A Church Reforming to Reach the Lost for Christ

Christian Reformed Churches of Australia

The CRCA

A Church Reforming to Reach the Lost for Christ
4 minutes reading time (754 words)

Commodity Babies

Baby

Genetic testing can be a blessing.  Some years ago a family member had a health scare.  Genetic tests revealed that a mutant gene, inherited from a parent, was to blame.  That information, sadly, came too late for some family members to take precautions.  My children were all tested and found to be free of the mutant gene.  By anyone’s standard such genetic testing can be thankfully embraced.  Another positive example of genetic testing is in criminology where genetic tests now often play a role in either putting someone behind bars or exonerating them from criminal charges.

One area where – from a Christian perspective– genetic testing has a less celebratory role is with respect to the pre-born.  For quite some time it has been possible to determine whether a foetus (or even an embryo) is male or female.  Concerns are that this is leading to sex-selection of babies.  A couple wanting a particular gender are able to dispose of ‘wrong gender’ embryos or abort a ‘wrong gender’ foetus.

Of late the options for genetically selecting certain features of your future child have exploded right off the Richter Scale.  A company in the U.S. (Orchid) screens for far more than the usual markers for things like Down’s syndrome.  It claims to be able do “a full-scale analysis of each embryo’s predisposition to all 1200-plus diseases and conditions about which we currently have genetic information.”  It claims to cover everything from a wide range of cancers to a susceptibility to coronary artery disease and from diabetes to Alzheimer’s.

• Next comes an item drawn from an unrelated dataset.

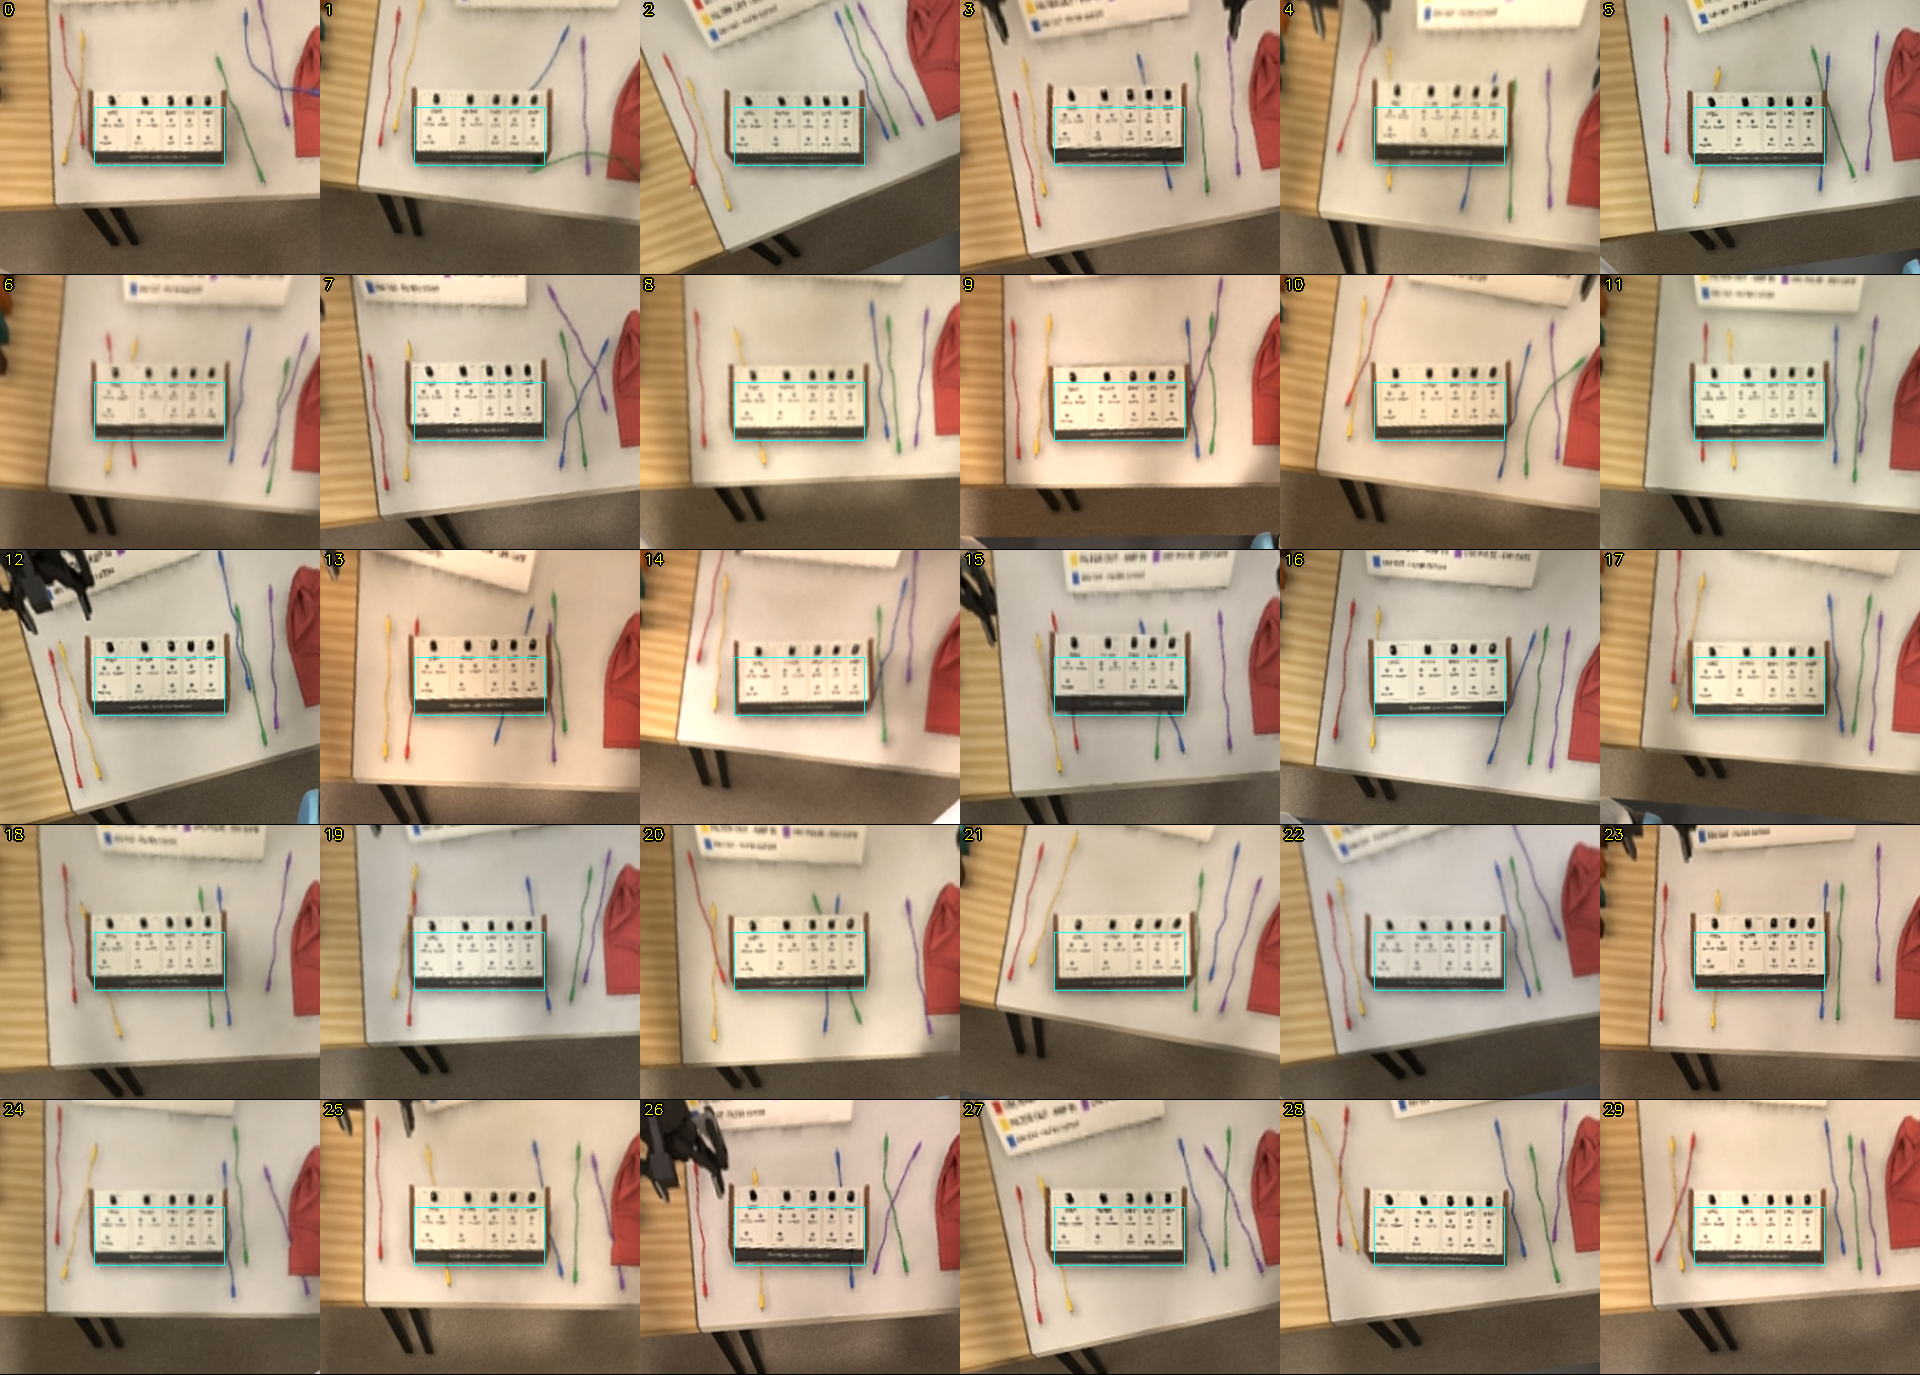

Recently the ‘Weekend Australian Magazine’ related the story of the founder of Orchid – a woman who had undergone an IVF treatment program resulting in 16 frozen embryos.  Each embryo was tested and provided with a genetic profile that charted the percentile possibilities of all the known diseases that Orchid tests for.  She plans to choose two male embryos and two female embryos with minimal disease possibilities to be consecutively implanted over a period of several years.  The goal of her company, according to the report, is the wellbeing of future children and to reduce the burden of disease on the family and on society.

Before we say, “How noble!” let’s think through the implications.  For starters we’re turning babies into commodities.  “I’ll have a hazel eyed, redheaded female with an athletic predisposition and I’ll also have a blond male with the intellectual ability to be a top scientist.”  Good grief!  What makes Orchid think that genetic testing will be limited to filtering out horrible life-threatening diseases?

Even worse... this seems to me a blatant attempt to thumb one’s nose at God.  We’ve come a long from the words of Psalm 139 in which the song-writer praises God in gratitude: “For you formed my inward parts; you knitted me together in my mother’s womb.  I praise you for I am fearfully and wonderfully made.”  Having discovered that we can fertilise human eggs in a test tube and can now analyse the genetic makeup of an embryo we’ve just about reached the place of designer babies.  Here is our modern Tower of Babel where we exalt ourselves above the Creator and Sustainer of the universe.  All hail to thee modern science!

A more obvious question that troubles is: what is done with the leftover embryos?  The founder of Orchid was reported as being ready for a second round of IVF to provide a greater field from which to select her four children - only two of her present 16 embryos are boys and of course not all implanted embryos result in a full term pregnancy.    But that will also mean that yet more embryos will be discarded.  So does concern for healthy offspring trump the cheapened view of human life that can blithely discard a couple of dozen embryos?

Of course there is one thing overlooked in all this.  Even if we could guarantee a perfect embryo, one without a single risk factor in all 1200-plus diseases, that would not yet guarantee a healthy child.  We may look to science to provide us with near perfect children only to find that at birth things go horribly wrong and the baby suffers brain damage.  Or there’s the childhood illness that still have to be navigated... and even if all of that is evaded that child – with an impeccable genetic profile – could end up a quadriplegic after a sporting accident.

Reality is that we live in a fallen world where not science but Jesus Christ is King.